As for pMET3, we got this promoter from genome of S. cerevisiae BY4742. To confirm its function, we cultured yeast with and without methionine. It is obvious that without methionine, there is green fluorescence of the yeast while there is no green fluorescence with enough methionine in the culture (Figure. 7).

Figure. 7 The green fluorescence of S. cerevisiae YM4271 transformed pYES2-pMETHIONINE3-yeGFP.

For the further verification of our delay system, we have already constructed the whole gene circuit in a plasmid: pYES2-pMETHIONINE3-GAL4-pGAL1-yeGFP (Figure. 8). We will test the gene circuit in the S. cerevisiae YM4271. For preparation for the test, we tested the growth curve of YM4271 (Figure. 9).

Figure. 8 The double enzyme digestion verification result of pYES2-pMETHIONINE3-GAL4-pGAL1-yeGFP. Marker: Takara DL10000 and Takara DL15000, Lane 1: the plasmid pYES2-pMETHIONINE3-GAL4-pGAL1-yeGFP (10384bp), Lane2: the plasmid pYES2-pMETHIONINE3-GAL4-pGAL1-yeGFP after digesting by BamHI (10384bp).

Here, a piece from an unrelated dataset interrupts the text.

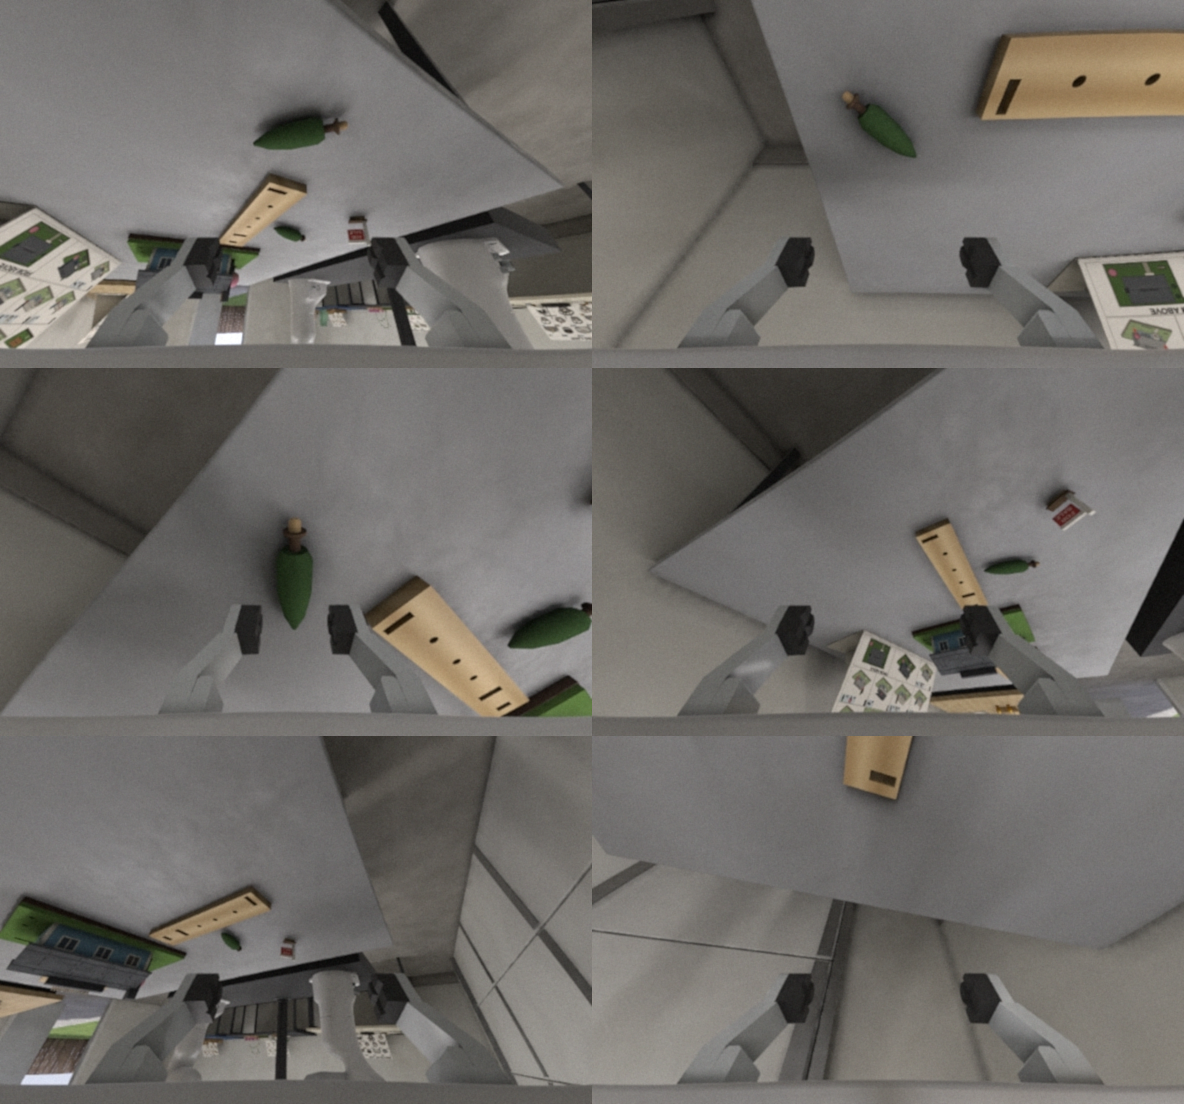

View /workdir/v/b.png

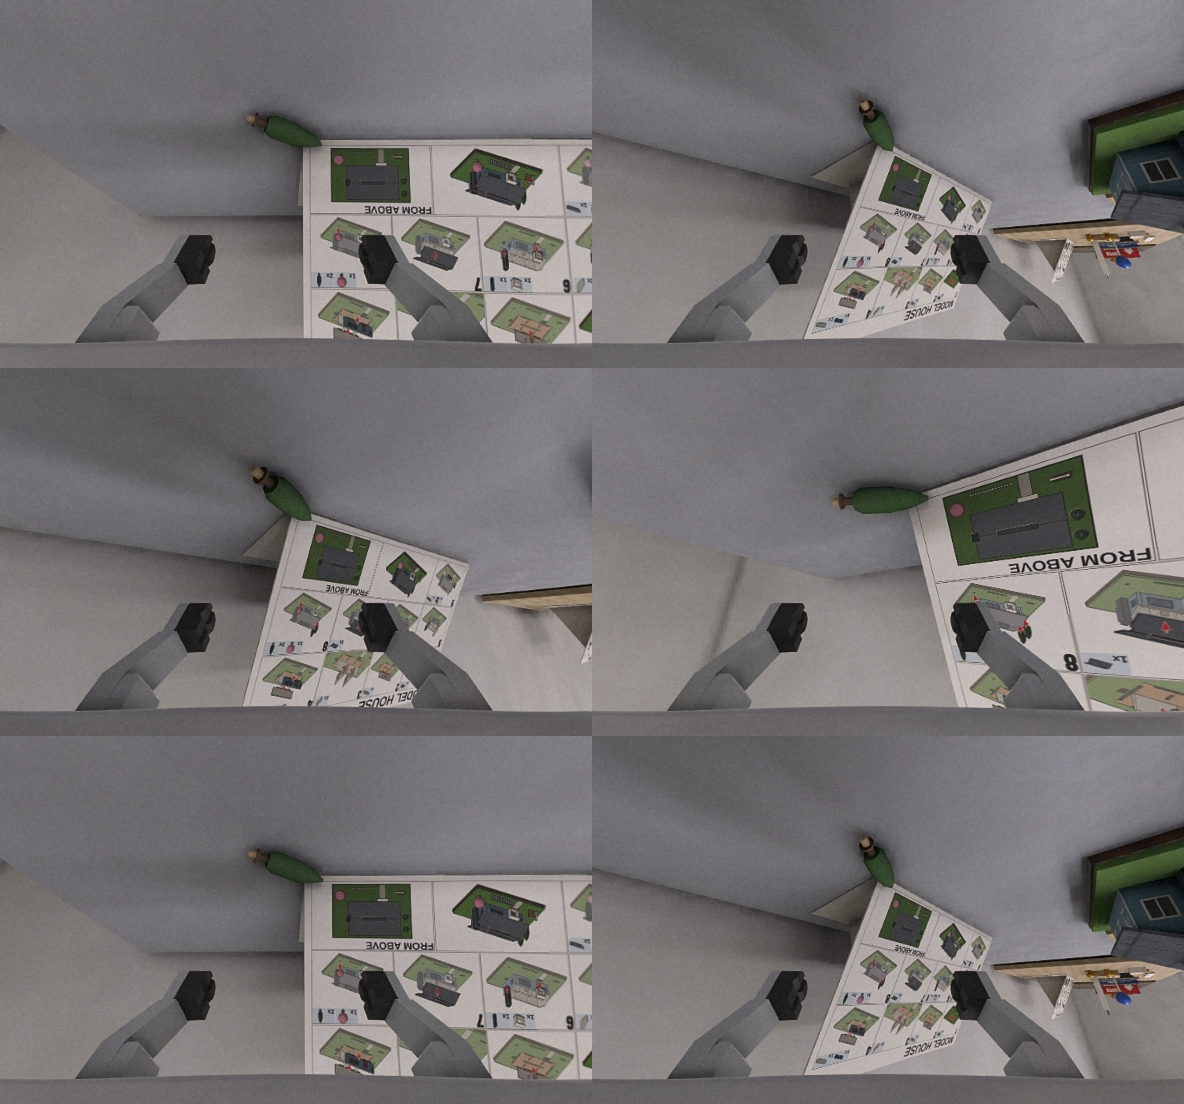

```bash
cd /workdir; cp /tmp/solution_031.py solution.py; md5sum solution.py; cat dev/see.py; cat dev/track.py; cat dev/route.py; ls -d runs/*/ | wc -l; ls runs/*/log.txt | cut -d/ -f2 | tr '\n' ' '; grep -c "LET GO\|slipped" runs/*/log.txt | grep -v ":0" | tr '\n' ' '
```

Figure. 9 Data fitting of experimental data and logistic model and parameter estimates of the model. In the figure, b is the opposite number of growth rate, d is the asymptote and e is the x-axis skewing.

To summary, as the statements above, we think that our design can work basically in yeast, which is of vital importance. And it is worth mention that it is SCU-China first to verify that Cns3 and its HisG domain can work in yeast and attempt to verify Cns1 and Cns2 fusion protein’ function in yeast. Besides the work we did, we do many preparations for future work.